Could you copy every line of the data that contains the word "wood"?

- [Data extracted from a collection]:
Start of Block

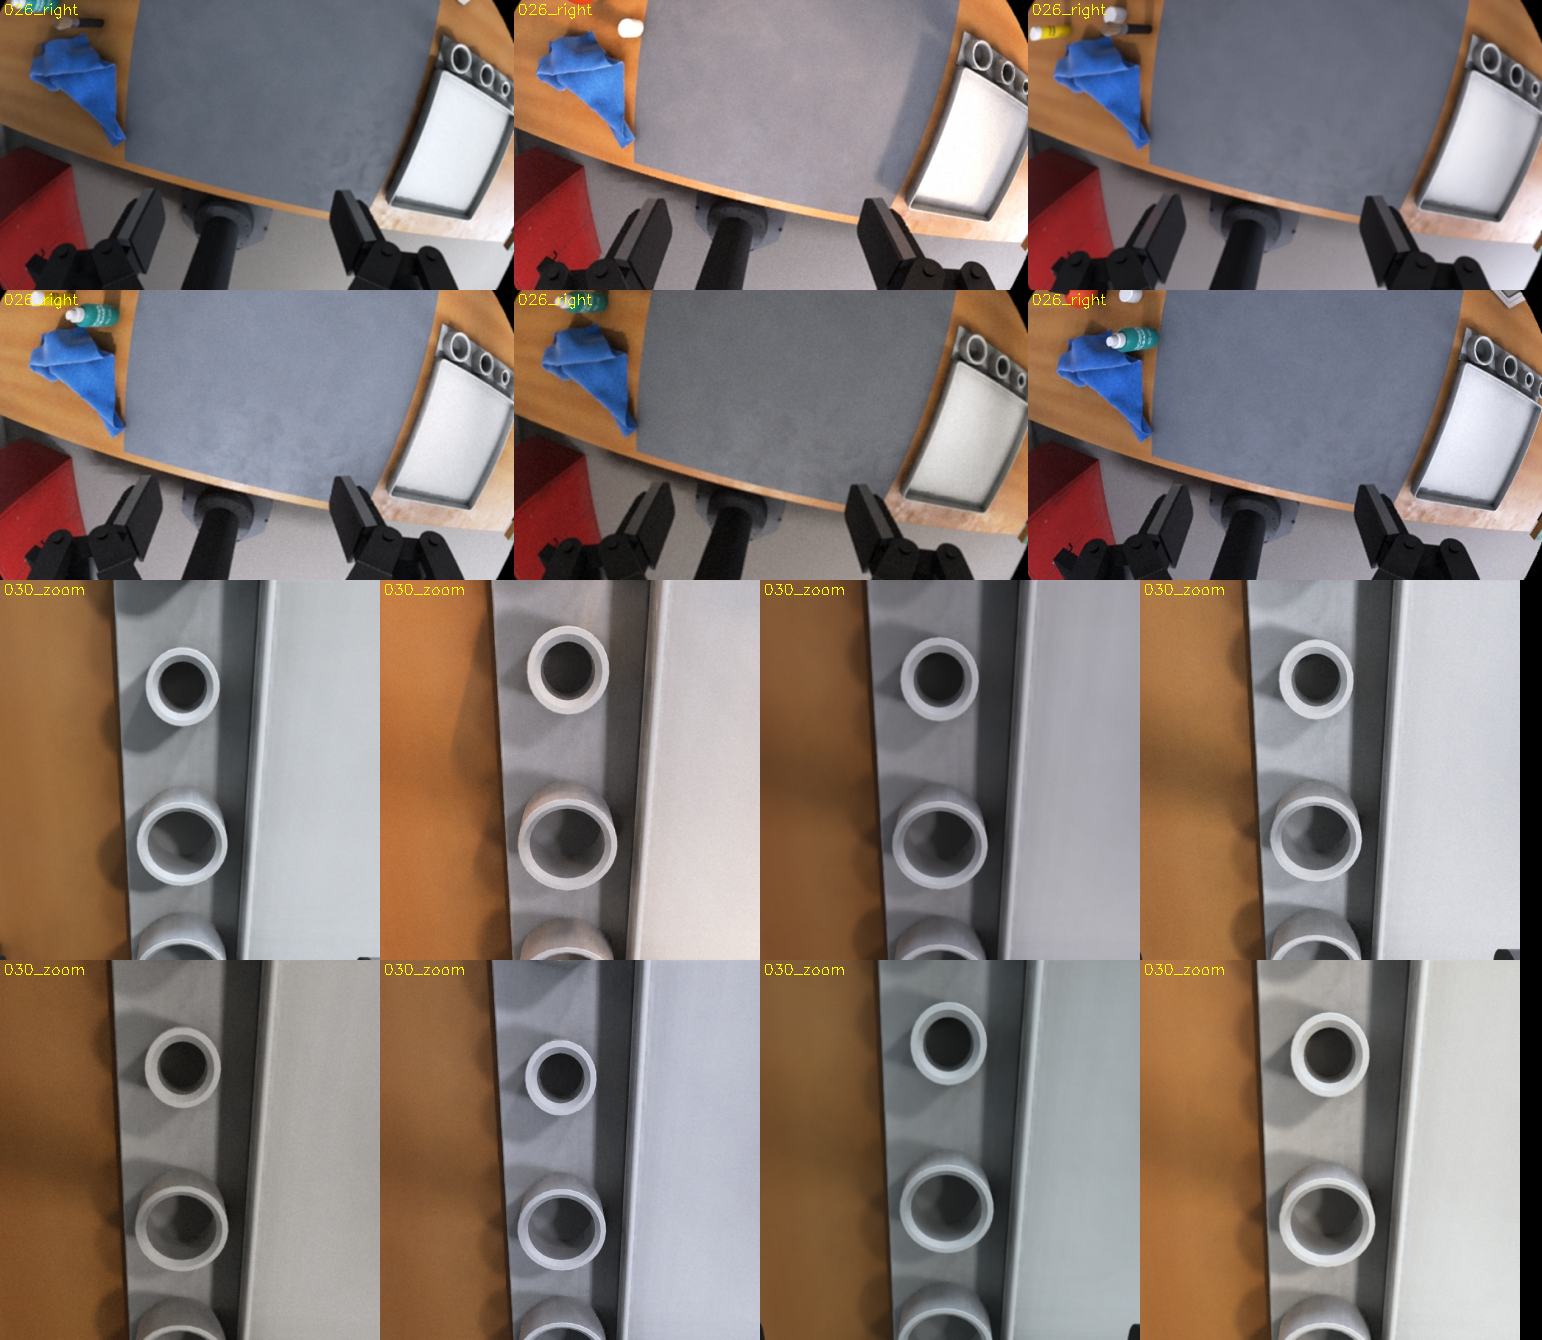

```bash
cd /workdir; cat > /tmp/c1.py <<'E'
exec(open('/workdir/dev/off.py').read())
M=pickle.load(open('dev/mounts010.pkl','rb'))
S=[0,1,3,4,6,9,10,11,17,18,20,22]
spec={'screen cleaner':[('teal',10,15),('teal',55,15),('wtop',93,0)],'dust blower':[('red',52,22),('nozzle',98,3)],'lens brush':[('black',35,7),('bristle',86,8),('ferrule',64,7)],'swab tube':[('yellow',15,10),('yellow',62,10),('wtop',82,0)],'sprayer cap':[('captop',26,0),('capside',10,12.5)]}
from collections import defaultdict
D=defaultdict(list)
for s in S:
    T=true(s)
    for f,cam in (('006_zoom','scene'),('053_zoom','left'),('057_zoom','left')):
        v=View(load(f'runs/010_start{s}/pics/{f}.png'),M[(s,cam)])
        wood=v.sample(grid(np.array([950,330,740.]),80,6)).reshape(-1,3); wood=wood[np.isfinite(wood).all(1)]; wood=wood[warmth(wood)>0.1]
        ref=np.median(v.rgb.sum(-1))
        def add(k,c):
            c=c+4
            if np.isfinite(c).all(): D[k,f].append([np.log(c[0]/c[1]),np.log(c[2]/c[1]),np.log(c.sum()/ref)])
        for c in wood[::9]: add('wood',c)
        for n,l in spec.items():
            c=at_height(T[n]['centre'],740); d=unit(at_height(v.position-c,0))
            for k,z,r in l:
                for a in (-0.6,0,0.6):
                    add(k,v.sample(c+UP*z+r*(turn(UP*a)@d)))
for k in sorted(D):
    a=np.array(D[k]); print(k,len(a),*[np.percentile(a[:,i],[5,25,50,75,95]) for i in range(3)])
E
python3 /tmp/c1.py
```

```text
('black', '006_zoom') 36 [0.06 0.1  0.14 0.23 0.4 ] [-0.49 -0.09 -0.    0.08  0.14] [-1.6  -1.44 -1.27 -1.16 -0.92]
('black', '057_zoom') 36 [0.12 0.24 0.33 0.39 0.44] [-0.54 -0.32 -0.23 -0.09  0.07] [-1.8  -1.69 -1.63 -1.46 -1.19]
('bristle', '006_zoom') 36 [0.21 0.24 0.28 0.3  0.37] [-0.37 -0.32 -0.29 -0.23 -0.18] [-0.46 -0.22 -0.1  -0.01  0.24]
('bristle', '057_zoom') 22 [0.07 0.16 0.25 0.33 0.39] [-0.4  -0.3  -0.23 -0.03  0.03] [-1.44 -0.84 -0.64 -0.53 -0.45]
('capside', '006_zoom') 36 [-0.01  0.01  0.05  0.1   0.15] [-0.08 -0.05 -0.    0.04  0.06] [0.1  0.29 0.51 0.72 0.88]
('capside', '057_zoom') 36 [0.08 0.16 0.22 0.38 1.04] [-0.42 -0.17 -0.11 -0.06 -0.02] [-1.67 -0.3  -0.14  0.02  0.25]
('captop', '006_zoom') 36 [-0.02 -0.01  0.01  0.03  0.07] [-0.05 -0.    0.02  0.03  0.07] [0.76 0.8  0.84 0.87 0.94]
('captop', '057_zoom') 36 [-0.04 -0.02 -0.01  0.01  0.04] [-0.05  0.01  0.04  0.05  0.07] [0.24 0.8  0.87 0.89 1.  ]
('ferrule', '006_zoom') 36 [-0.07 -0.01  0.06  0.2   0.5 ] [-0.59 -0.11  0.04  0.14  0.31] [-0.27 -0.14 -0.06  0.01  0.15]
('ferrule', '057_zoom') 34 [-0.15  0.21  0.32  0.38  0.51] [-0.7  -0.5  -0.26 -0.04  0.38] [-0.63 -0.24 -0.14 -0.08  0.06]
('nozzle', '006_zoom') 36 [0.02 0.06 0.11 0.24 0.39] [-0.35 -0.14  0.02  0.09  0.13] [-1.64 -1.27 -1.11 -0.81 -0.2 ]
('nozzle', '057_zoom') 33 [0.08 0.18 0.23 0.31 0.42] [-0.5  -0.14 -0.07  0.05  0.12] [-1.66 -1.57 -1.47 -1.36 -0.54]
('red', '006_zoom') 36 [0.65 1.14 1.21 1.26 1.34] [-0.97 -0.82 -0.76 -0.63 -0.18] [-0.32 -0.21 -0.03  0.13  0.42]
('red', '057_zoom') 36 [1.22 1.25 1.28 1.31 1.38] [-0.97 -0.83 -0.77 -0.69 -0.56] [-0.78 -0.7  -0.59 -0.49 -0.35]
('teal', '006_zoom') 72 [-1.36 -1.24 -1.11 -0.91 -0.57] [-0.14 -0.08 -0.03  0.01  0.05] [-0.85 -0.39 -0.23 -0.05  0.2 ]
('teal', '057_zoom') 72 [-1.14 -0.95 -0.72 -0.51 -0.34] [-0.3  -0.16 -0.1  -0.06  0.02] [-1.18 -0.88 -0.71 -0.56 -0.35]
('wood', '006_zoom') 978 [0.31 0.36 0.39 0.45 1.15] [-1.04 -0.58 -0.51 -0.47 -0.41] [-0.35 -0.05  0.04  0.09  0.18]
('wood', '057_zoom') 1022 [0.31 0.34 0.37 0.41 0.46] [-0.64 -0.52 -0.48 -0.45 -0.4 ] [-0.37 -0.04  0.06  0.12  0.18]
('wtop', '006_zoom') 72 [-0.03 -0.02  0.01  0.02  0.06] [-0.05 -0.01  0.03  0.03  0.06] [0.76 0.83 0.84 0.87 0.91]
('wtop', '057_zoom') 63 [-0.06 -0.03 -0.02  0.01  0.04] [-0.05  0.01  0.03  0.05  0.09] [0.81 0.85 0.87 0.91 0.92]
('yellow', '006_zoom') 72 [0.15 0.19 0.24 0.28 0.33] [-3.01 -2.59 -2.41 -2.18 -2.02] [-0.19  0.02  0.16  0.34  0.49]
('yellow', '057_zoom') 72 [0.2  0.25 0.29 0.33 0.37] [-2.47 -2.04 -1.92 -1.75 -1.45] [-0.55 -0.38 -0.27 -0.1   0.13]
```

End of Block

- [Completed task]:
        wood=v.sample(grid(np.array([950,330,740.]),80,6)).reshape(-1,3); wood=wood[np.isfinite(wood).all(1)]; wood=wood[warmth(wood)>0.1]
        for c in wood[::9]: add('wood',c)
('wood', '006_zoom') 978 [0.31 0.36 0.39 0.45 1.15] [-1.04 -0.58 -0.51 -0.47 -0.41] [-0.35 -0.05  0.04  0.09  0.18]
('wood', '057_zoom') 1022 [0.31 0.34 0.37 0.41 0.46] [-0.64 -0.52 -0.48 -0.45 -0.4 ] [-0.37 -0.04  0.06  0.12  0.18]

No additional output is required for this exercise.